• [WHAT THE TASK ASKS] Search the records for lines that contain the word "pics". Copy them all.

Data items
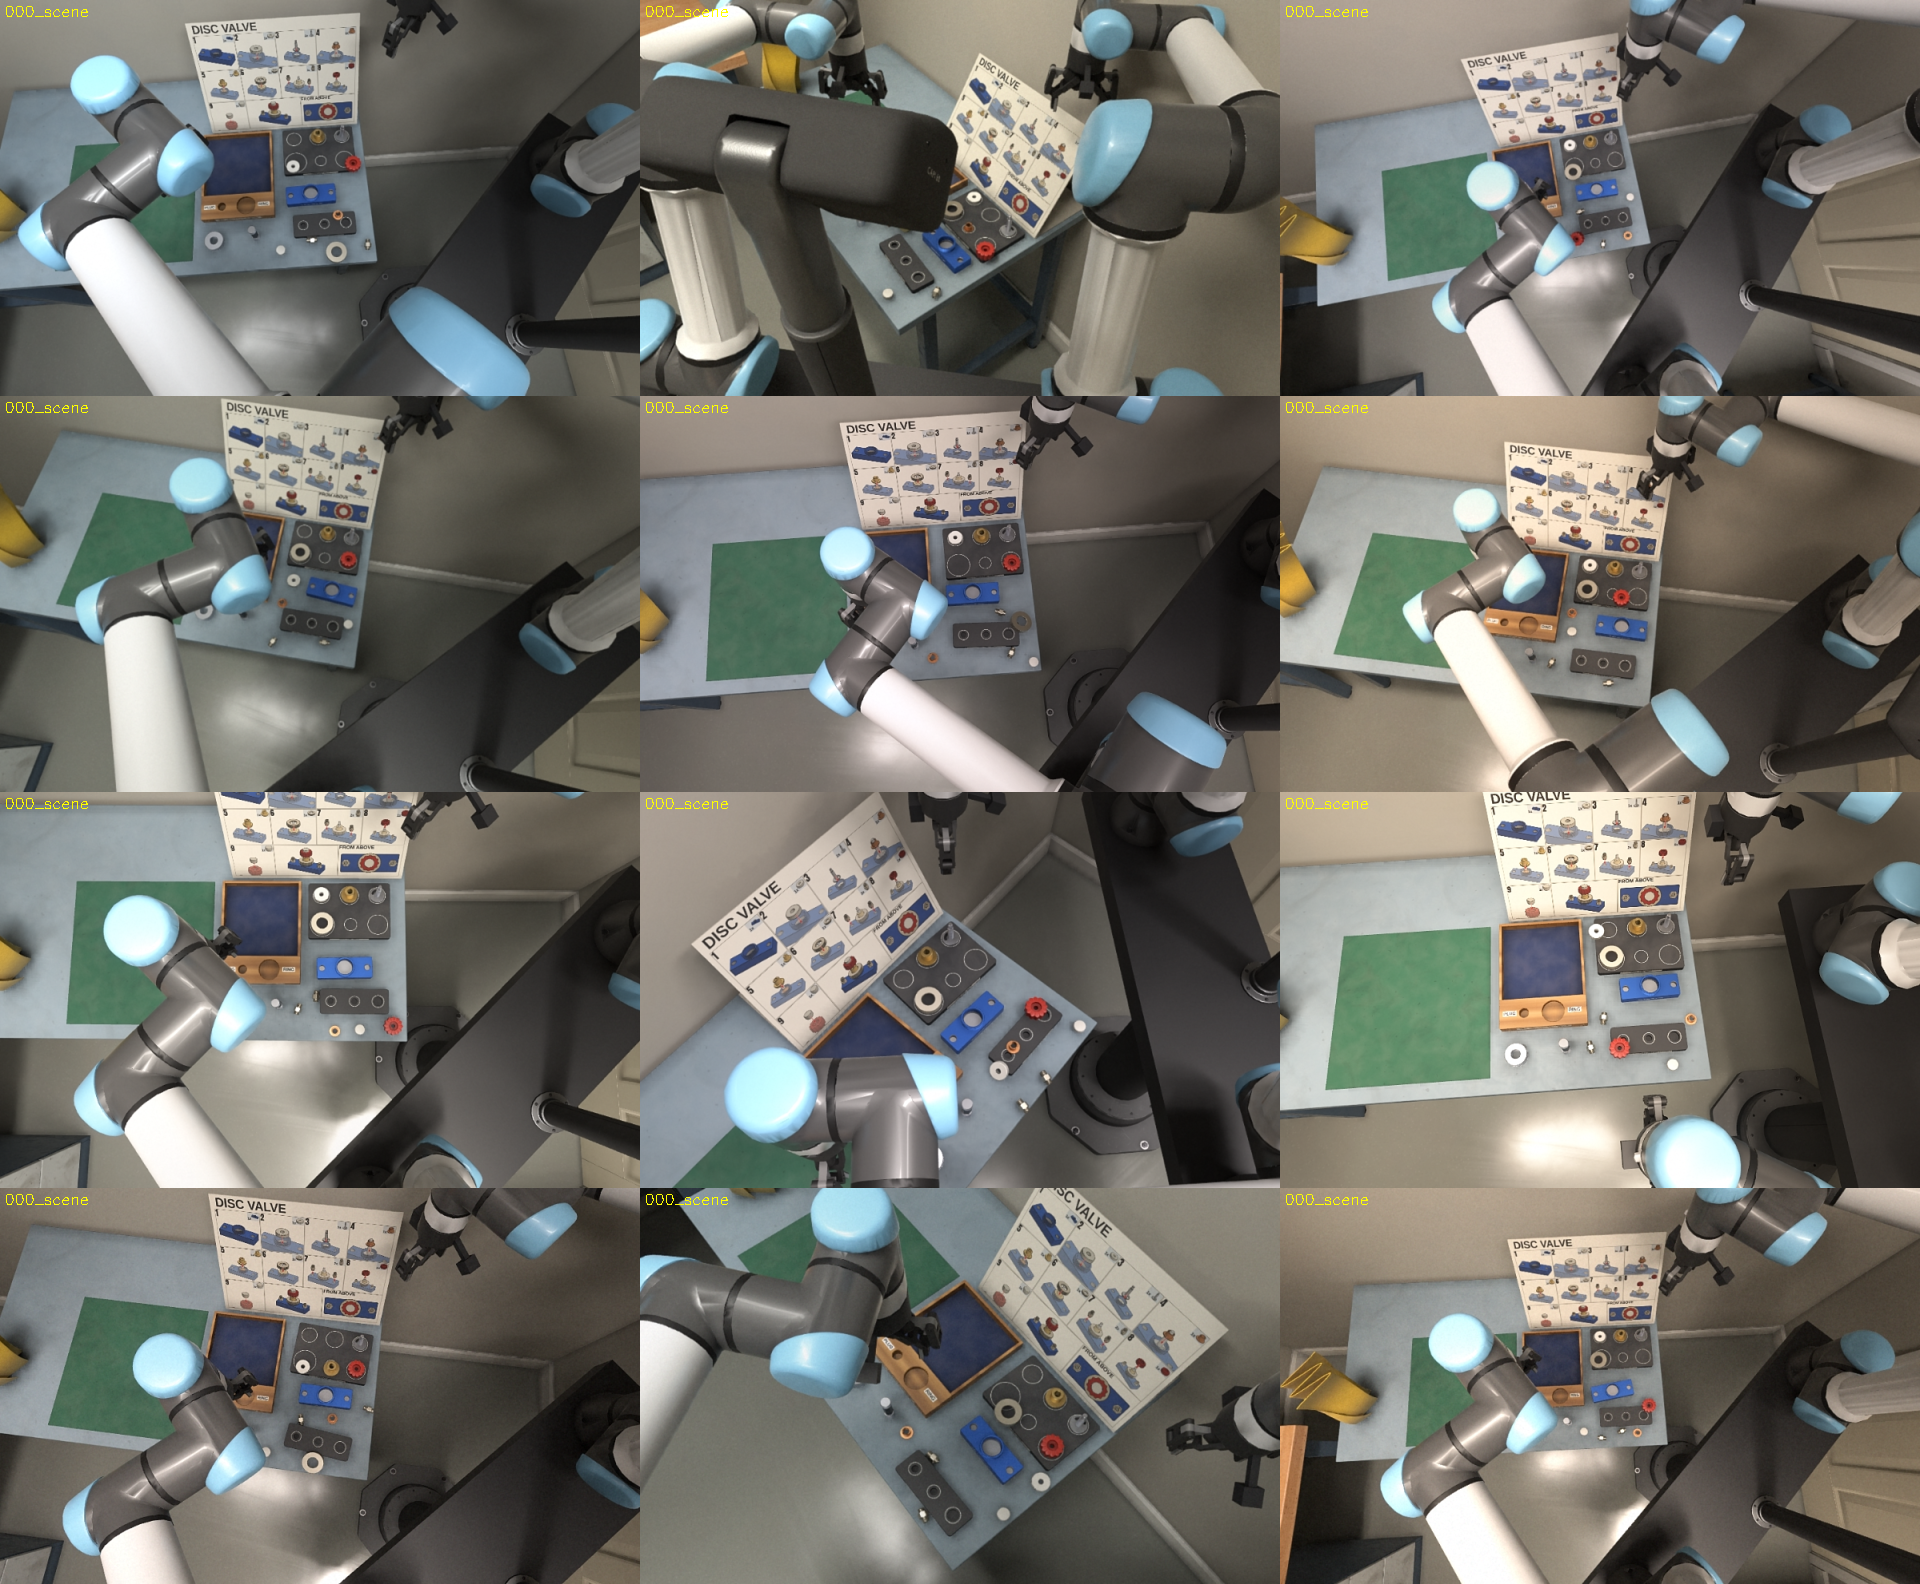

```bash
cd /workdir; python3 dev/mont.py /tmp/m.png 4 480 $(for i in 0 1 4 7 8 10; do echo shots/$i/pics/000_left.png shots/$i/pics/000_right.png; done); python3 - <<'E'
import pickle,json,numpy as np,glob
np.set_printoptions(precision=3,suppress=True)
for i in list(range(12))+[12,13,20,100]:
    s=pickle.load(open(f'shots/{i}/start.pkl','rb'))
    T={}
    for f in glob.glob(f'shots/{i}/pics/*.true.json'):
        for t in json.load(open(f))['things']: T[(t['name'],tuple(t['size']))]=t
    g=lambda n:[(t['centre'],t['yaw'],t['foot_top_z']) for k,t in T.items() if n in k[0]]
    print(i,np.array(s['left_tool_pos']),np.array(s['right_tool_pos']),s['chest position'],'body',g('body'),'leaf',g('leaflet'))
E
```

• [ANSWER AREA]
cd /workdir; python3 dev/mont.py /tmp/m.png 4 480 $(for i in 0 1 4 7 8 10; do echo shots/$i/pics/000_left.png shots/$i/pics/000_right.png; done); python3 - <<'E'
    for f in glob.glob(f'shots/{i}/pics/*.true.json'):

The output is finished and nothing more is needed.